Winston Churchill fue nombrado en 1921 secretario de Estado de Colonias, uno de los ministerios más importantes del Reino Unido, dado su carácter de vasto Imperio colonial. Estuvo algo menos de dos años en el puesto, el quinto ministerio distinto que ocupaba en una década, pero le dio tiempo a diseñar el mapa de Oriente Medio. Fichó como asesor a su amigo Lawrence de Arabia y entre ambos crearon dos monarquías de nueva planta en Iraq y Jordania, coronando a dos íntimos de Lawrence, hijos del Emir Hussein de La Meca. En Jordania todavía se mantiene en el trono aquella monarquía, pero en Iraq caería por un golpe militar en 1958.
En realidad, Churchill pensaba que Iraq era un engorro, una fuente de problemas e incluso propuso devolvérselo a Turquía, a la que los ingleses se lo habían arrebatado en la Primera Guerra Mundial. En su anterior puesto ministerial, la Secretaría de Estado de Guerra y del Aire, que ocupó entre 1919 y 1921, se encontró con una rebelión en Iraq difícil de sofocar para el ejército de ocupación británico.

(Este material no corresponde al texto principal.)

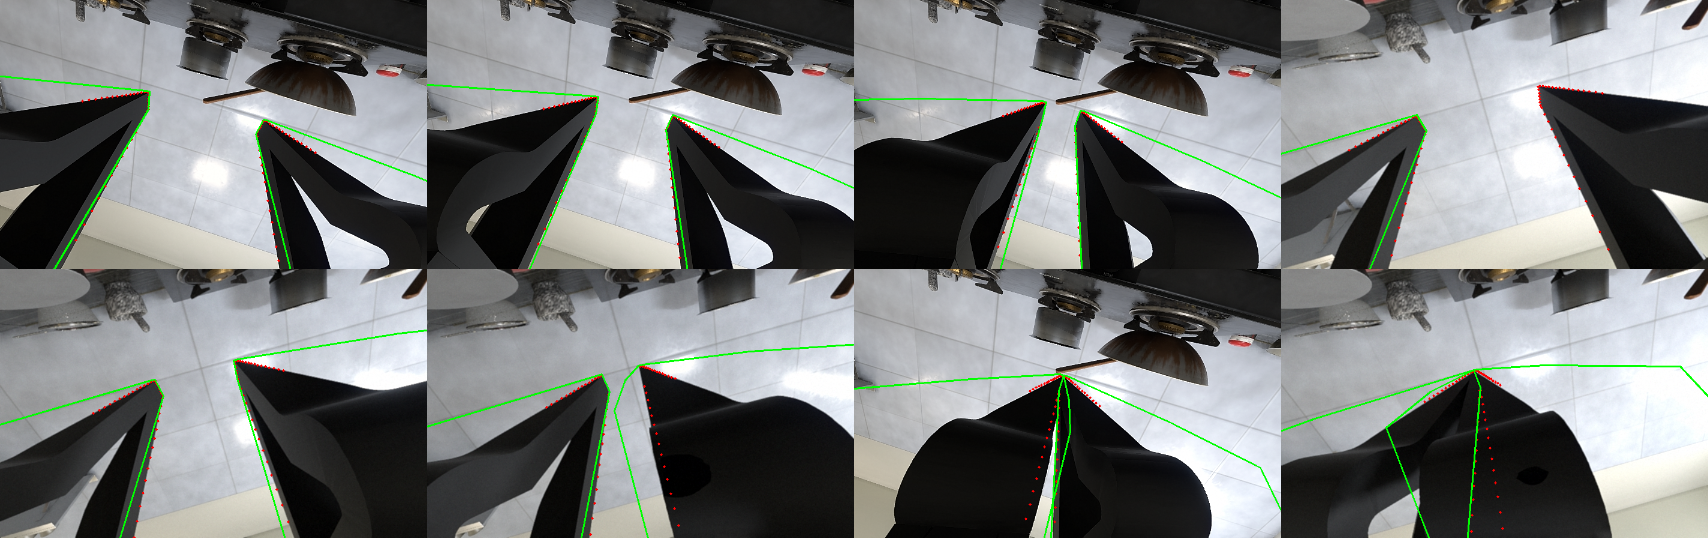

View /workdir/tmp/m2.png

Churchill la resolvió enviando a Iraq dos escuadrones de aviones de bombardeo.
Incluso proyectó que esos aviones arrojasen gases asfixiantes sobre las tribus rebeldes. La guerra química se había practicado por ambos bandos en la reciente Gran Guerra, pero precisamente las terribles secuelas del gas venenoso llevaron a la comunidad internacional a firmar un convenio de prohibición de esas armas, con lo que Churchill no llegaría a emplearlas. Se planteó entonces utilizar gas lacrimógeno, del que la policía emplea para disolver manifestaciones, para «infligir castigo sobre los recalcitrantes nativos, sin provocarles daños graves», pero no llegó a ser necesario, porque el uso convencional de la aviación sofocó la rebelión.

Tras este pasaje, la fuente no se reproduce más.